Is it possible to treat the causes so that adults not only have no anxiety upon facing criticism but are happy to receive it?
In this article, we will identify the common causes underlying adults’ anxiety and unease to receive criticism using a cognitive approach. Based on the identified causes, theoretical and practical principles that logically treat the causes will be developed, followed by a multicultural approach which demonstrates that human beings share a common wisdom about how to receive criticism. Finally, we will address how our cognitive and multicultural approaches may facilitate receiving criticism in the field of medical education.
Two Levels of Human Cognitive Ability are Involved in Responding to Emotionally Charged Stimuli
Cognitive science is an interdisciplinary field founded by scholars from multiple disciplines such as cognitive psychology, computer science, philosophy, linguistics, neuroscience, and anthropology [10], thus has very broad scope. In terms of receiving criticism, the two levels of human cognitive abilities we deal with in this section are limited to how a human responds to emotionally charged stimuli and are outlined based on our daily experience and the findings of neuroscience. The characteristics of the two levels of cognitive abilities and their relationship are also described. Since criticism (as well as praise) is an emotionally charged external stimulus that results in subjective feelings and the terms “emotion” and “feeling” are not defined consistently, in this article, we adopt the neuroscientists’ definitions: “Emotions are automatic, largely unconscious behavioral and cognitive responses triggered when the brain detects a positively or negatively charged significant stimulus. Feelings are the conscious perceptions of emotional responses” [11: 1079].
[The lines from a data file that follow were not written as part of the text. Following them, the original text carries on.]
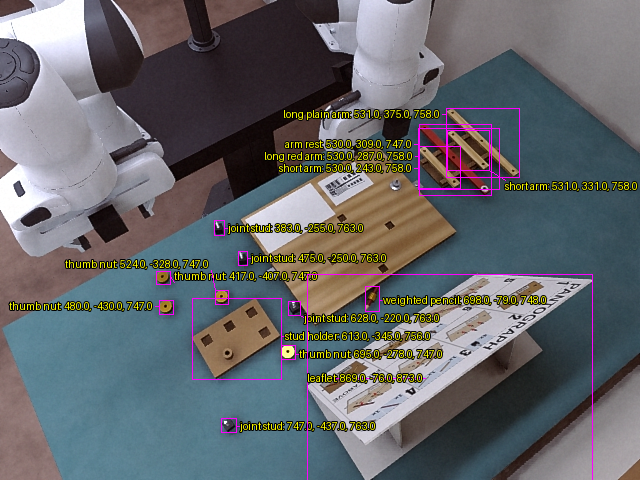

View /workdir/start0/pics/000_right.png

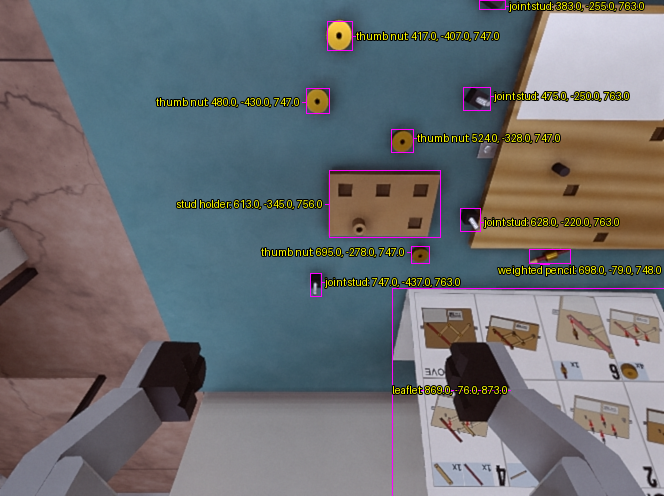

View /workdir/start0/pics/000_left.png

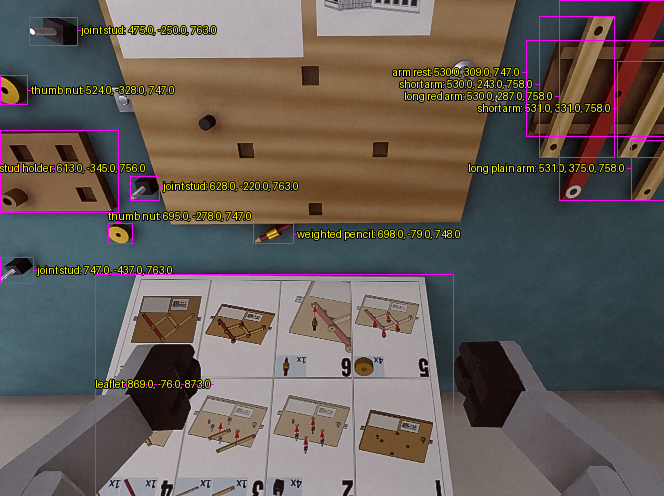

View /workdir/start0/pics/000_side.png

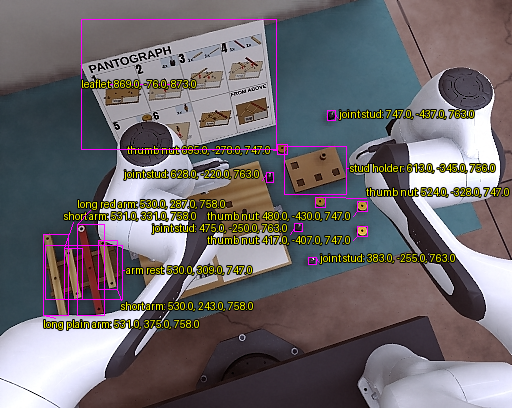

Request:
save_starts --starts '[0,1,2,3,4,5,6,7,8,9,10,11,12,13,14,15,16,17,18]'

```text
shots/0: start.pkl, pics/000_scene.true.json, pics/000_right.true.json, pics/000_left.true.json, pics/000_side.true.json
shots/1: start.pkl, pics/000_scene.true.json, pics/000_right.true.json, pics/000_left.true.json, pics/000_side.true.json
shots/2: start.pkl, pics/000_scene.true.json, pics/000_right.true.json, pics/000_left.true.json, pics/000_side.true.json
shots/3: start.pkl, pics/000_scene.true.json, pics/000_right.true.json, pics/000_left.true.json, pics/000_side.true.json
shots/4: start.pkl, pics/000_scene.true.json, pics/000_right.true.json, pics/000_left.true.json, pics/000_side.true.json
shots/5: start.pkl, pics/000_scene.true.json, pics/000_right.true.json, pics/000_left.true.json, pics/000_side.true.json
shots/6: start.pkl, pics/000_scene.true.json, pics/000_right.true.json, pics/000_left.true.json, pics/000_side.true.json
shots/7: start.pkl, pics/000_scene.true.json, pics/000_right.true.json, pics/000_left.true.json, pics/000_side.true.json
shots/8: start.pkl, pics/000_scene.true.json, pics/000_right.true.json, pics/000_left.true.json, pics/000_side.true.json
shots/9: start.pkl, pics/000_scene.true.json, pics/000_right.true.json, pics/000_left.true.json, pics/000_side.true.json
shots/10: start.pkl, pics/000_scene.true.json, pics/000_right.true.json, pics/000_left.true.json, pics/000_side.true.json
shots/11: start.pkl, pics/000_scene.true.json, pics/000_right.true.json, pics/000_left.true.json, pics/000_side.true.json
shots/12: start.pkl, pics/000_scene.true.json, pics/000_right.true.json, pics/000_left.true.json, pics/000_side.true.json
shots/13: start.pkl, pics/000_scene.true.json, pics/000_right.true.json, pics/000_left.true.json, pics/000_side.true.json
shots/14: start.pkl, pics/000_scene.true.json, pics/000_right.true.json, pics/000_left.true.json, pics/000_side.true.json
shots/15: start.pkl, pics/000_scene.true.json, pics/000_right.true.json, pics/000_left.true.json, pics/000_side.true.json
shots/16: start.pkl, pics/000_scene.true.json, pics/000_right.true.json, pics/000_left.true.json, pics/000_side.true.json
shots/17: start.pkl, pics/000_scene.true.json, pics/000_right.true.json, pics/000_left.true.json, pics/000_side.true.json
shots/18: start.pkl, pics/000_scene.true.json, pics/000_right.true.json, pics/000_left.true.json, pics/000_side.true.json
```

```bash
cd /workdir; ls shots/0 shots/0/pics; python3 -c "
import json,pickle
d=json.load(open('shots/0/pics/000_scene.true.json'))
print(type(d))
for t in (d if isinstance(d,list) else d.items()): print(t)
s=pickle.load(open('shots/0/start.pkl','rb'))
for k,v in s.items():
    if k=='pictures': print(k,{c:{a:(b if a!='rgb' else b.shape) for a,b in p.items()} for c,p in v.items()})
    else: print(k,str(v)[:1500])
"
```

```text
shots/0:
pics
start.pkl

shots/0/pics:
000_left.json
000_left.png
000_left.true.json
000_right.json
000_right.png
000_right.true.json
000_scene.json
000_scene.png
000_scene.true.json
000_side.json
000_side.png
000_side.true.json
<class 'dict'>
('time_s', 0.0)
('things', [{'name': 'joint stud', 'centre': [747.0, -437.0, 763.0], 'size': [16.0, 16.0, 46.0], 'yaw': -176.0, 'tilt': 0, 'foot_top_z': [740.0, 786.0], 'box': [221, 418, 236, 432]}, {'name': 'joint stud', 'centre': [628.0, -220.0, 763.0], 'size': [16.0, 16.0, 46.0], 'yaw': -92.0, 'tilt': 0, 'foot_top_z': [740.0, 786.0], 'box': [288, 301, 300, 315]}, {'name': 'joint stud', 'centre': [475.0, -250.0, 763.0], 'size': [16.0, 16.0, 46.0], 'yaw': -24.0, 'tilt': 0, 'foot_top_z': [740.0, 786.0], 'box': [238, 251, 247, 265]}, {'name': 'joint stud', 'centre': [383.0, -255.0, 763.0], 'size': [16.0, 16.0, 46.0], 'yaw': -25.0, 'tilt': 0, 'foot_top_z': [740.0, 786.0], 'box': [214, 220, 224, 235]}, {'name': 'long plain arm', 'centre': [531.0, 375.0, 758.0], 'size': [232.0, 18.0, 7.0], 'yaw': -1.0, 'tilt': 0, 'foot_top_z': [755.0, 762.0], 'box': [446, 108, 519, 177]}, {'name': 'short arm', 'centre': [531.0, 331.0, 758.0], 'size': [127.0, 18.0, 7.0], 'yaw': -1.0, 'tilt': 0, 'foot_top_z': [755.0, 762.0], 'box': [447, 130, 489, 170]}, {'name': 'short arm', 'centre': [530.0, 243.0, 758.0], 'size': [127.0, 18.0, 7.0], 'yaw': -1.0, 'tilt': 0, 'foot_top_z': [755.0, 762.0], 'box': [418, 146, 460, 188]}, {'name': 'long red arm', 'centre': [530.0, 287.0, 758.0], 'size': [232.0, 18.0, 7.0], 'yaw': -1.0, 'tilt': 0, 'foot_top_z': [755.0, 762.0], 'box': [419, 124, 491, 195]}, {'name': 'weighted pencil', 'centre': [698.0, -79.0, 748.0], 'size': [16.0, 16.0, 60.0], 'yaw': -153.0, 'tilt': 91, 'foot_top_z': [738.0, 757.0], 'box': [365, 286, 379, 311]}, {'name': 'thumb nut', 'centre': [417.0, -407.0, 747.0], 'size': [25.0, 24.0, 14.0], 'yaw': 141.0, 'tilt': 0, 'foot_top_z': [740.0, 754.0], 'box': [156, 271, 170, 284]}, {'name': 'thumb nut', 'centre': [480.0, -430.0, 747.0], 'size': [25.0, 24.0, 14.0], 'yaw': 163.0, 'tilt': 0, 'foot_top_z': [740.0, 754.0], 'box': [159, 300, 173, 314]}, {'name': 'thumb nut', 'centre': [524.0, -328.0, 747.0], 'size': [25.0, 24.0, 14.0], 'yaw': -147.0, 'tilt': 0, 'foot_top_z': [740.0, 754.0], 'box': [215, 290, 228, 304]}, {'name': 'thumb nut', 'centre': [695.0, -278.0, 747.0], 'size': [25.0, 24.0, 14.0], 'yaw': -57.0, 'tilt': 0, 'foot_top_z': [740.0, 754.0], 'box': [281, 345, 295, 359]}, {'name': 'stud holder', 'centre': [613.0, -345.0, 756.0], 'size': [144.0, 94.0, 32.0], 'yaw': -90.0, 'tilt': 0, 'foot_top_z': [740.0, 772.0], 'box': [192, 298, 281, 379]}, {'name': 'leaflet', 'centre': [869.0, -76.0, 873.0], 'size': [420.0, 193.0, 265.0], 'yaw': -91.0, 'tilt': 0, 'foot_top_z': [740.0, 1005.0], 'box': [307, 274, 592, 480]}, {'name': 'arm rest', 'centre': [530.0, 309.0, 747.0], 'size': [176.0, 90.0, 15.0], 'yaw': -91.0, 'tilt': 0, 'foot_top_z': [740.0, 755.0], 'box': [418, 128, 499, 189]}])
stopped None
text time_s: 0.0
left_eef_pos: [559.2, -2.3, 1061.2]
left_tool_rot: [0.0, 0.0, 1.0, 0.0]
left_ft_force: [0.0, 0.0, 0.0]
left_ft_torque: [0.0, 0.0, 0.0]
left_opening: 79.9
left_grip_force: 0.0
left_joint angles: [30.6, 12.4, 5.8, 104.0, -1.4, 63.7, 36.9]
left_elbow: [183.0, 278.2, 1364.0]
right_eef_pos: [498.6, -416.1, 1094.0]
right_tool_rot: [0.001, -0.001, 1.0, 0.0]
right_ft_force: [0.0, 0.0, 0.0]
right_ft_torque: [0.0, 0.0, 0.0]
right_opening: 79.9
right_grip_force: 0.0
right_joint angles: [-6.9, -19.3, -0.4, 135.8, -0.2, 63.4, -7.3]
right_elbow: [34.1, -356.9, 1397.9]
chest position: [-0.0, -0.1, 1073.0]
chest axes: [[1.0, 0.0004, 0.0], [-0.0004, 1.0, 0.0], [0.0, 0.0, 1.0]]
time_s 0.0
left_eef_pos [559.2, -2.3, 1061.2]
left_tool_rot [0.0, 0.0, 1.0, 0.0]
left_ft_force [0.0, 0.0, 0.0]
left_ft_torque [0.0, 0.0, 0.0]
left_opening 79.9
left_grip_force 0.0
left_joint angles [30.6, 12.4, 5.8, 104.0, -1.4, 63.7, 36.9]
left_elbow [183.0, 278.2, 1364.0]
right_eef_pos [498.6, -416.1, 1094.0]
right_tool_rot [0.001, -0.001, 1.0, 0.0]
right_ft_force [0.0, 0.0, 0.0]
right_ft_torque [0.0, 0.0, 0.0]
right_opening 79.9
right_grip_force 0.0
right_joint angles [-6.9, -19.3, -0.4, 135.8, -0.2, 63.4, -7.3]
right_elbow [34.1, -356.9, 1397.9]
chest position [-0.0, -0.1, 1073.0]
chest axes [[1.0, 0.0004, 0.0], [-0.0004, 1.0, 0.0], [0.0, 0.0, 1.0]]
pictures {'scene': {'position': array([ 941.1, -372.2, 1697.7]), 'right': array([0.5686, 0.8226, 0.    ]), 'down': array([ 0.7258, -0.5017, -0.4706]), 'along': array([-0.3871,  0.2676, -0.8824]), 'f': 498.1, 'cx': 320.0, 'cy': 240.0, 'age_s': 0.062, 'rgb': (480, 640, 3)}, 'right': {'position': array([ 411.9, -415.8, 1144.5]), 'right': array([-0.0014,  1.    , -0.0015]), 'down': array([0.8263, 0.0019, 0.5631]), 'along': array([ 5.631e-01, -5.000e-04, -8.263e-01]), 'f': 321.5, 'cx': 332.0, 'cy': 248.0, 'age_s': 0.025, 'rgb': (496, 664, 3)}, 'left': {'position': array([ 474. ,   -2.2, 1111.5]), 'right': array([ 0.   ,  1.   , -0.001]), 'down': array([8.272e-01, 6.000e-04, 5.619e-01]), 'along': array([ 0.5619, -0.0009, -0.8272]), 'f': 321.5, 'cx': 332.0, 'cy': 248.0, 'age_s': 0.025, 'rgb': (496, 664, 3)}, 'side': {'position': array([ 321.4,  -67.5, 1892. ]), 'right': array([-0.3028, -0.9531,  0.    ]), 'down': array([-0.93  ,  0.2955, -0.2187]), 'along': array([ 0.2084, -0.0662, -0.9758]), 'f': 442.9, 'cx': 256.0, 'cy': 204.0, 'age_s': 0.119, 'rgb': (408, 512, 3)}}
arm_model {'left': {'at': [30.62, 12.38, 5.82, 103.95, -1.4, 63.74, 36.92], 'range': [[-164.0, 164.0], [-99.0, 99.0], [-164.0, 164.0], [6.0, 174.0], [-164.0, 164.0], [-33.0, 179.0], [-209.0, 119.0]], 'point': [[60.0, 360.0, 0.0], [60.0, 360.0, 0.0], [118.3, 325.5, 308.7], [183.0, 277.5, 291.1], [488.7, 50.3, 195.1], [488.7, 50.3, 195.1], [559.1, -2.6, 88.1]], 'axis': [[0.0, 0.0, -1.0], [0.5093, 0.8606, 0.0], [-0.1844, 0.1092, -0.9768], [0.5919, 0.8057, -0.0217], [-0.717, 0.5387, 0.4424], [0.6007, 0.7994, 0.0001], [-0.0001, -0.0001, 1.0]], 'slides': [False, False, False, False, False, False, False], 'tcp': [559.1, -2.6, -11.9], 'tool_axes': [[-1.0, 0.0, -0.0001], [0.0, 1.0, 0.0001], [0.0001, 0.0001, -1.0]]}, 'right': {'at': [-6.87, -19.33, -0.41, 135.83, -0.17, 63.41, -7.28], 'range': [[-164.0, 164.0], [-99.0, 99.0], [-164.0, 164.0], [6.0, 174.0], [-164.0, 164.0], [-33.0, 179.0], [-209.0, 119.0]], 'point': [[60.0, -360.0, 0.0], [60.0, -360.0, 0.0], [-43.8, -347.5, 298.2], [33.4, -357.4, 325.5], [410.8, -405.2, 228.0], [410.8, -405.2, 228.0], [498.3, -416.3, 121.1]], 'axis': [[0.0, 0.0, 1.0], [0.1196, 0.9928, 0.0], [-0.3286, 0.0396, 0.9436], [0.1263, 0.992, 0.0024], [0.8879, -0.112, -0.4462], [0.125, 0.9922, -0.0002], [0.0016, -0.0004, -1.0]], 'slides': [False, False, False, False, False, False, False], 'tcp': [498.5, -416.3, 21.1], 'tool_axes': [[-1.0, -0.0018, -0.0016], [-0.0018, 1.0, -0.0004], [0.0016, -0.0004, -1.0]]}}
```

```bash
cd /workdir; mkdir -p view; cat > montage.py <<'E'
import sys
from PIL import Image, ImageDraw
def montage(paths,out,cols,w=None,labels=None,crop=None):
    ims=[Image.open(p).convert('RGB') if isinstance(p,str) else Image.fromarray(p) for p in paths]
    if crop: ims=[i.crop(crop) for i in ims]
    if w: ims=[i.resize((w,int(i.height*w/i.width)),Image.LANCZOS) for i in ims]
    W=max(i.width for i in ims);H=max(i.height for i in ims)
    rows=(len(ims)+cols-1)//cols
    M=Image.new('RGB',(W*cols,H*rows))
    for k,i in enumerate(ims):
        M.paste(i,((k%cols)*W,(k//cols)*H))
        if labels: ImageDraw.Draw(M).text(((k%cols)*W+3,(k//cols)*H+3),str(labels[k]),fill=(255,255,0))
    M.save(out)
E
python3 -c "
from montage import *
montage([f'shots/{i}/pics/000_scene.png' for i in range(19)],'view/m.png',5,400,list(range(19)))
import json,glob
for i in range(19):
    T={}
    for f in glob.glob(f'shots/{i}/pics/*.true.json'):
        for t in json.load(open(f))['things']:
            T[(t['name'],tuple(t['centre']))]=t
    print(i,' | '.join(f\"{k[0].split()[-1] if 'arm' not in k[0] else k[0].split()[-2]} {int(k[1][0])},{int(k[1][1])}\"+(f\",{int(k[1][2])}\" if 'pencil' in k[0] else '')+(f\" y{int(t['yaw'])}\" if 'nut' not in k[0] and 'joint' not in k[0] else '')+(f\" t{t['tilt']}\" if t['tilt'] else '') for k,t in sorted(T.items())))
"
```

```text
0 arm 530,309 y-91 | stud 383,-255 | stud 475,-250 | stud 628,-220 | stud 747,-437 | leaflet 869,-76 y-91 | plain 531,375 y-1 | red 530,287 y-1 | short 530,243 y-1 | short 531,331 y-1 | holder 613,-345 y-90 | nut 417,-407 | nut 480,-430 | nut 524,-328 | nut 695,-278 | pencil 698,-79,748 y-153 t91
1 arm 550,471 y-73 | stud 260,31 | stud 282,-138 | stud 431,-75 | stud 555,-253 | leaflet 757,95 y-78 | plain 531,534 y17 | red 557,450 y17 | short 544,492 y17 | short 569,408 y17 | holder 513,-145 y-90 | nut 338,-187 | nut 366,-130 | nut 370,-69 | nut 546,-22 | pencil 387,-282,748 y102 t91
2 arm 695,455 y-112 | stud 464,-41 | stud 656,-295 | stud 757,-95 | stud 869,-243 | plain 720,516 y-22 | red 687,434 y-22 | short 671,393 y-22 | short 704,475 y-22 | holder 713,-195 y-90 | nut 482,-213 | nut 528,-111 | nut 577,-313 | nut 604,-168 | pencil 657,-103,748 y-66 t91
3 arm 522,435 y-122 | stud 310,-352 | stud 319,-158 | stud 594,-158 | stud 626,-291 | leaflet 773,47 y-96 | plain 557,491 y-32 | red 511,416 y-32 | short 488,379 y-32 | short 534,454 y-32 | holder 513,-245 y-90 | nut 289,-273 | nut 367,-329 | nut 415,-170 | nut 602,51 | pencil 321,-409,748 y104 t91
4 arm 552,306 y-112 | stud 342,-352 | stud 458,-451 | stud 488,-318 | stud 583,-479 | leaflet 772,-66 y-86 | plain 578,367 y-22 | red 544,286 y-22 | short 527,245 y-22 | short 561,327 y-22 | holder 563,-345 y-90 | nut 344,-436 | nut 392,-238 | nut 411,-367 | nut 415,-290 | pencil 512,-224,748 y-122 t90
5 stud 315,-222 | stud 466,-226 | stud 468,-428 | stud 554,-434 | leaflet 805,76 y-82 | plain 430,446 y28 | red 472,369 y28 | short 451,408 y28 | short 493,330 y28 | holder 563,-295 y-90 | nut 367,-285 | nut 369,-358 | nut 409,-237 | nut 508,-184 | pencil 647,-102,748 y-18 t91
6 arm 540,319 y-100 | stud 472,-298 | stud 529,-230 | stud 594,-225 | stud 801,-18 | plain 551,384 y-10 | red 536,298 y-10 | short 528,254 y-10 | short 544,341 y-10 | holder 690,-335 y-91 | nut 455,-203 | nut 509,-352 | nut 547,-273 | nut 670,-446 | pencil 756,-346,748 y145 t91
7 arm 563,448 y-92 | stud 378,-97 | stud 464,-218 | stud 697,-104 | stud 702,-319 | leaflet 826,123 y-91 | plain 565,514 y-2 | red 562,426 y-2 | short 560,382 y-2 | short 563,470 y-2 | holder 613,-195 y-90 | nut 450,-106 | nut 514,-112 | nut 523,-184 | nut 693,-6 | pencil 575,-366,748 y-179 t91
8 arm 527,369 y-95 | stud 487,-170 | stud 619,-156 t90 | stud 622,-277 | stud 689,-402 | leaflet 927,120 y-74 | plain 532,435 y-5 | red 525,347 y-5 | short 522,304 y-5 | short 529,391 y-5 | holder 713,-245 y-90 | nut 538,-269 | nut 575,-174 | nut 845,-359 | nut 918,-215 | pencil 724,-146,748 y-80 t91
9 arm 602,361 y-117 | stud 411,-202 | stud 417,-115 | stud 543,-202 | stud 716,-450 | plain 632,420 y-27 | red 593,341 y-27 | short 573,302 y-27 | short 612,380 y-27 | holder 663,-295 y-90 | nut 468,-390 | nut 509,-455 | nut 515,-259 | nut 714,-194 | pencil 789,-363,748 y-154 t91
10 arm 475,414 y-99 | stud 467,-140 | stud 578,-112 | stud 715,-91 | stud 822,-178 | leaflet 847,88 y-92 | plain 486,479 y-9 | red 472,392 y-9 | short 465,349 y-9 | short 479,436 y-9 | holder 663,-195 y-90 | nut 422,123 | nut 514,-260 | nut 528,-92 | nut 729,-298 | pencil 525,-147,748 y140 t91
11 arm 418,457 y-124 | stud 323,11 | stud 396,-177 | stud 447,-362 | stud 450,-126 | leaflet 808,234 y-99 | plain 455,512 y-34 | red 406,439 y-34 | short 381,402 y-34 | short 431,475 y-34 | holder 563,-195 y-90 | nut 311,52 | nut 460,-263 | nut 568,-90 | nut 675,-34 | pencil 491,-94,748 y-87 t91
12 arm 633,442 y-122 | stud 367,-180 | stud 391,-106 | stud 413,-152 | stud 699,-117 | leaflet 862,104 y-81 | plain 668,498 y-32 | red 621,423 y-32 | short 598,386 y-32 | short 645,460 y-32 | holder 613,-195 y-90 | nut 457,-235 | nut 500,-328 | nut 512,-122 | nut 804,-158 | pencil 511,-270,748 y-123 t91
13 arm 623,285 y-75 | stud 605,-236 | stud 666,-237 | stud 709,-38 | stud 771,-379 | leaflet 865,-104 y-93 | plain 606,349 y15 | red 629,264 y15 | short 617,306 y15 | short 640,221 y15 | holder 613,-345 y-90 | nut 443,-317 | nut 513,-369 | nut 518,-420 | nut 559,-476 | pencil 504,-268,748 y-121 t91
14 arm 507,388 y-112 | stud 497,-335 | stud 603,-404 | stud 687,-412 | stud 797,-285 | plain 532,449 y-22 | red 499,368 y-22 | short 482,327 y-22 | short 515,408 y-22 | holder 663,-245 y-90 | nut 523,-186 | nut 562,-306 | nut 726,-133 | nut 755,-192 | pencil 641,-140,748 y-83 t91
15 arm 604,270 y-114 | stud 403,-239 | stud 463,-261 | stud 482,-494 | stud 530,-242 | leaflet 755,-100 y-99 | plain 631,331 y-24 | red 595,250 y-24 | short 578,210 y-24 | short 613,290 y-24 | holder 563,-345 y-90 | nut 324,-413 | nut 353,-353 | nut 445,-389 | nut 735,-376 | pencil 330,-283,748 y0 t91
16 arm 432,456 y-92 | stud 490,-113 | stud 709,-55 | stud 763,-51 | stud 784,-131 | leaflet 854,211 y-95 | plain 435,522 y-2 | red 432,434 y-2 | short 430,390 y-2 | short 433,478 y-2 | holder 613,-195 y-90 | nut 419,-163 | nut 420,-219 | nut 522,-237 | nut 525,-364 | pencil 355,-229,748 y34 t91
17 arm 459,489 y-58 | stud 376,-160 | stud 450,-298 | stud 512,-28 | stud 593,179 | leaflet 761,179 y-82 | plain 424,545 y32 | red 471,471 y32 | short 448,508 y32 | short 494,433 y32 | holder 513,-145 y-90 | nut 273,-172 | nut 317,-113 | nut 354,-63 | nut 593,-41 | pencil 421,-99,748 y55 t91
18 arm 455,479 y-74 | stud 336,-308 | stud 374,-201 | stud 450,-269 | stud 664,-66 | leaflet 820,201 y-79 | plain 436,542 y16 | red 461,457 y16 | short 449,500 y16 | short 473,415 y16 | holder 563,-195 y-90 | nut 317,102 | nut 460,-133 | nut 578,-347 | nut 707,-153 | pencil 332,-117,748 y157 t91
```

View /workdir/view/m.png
The Lower and Higher Levels of Human Cognitive Ability
Three kinds of experiences illustrate the lower or instinctive level of cognitive ability common to human beings. (1) If an external stimulus results in a pleasant feeling, our instinct drives us to pursue it. For example, if a certain food is delicious, the desire for the delicious taste often compels one to overeat, despite a feeling of satiety and/or warnings from the rational brain against weight gain. (2) If a stimulus results in an unpleasant or punishing feeling, we instinctively avoid it. For example, seeing a snake results in a feeling of danger that makes us want to move away from it. Stimuli that result in pleasant or unpleasant feelings are emotionally charged or significant [11]. (3) If a stimulus results in neither a pleasant nor unpleasant feeling (neutral or emotionally insignificant), our brains will gradually ignore it (become habituated). For example, upon entering a quiet study room in a library, the ticking of the clock on the wall can be clearly heard. Functional MRI can detect the part(s) of the brain activated by the sound. After a while, however, this sound no longer enters the conscious awareness as the person becomes immersed in study because the original activation in the brain is extinguished. These three patterns of behavioral responses toward external stimuli outline a 3-option primal logic, which is how many animals avoid danger and seek out safety and other benefits from their environments. This animal-level primal cognitive ability is conserved in human beings and tends to be instinctive rather than intellectual.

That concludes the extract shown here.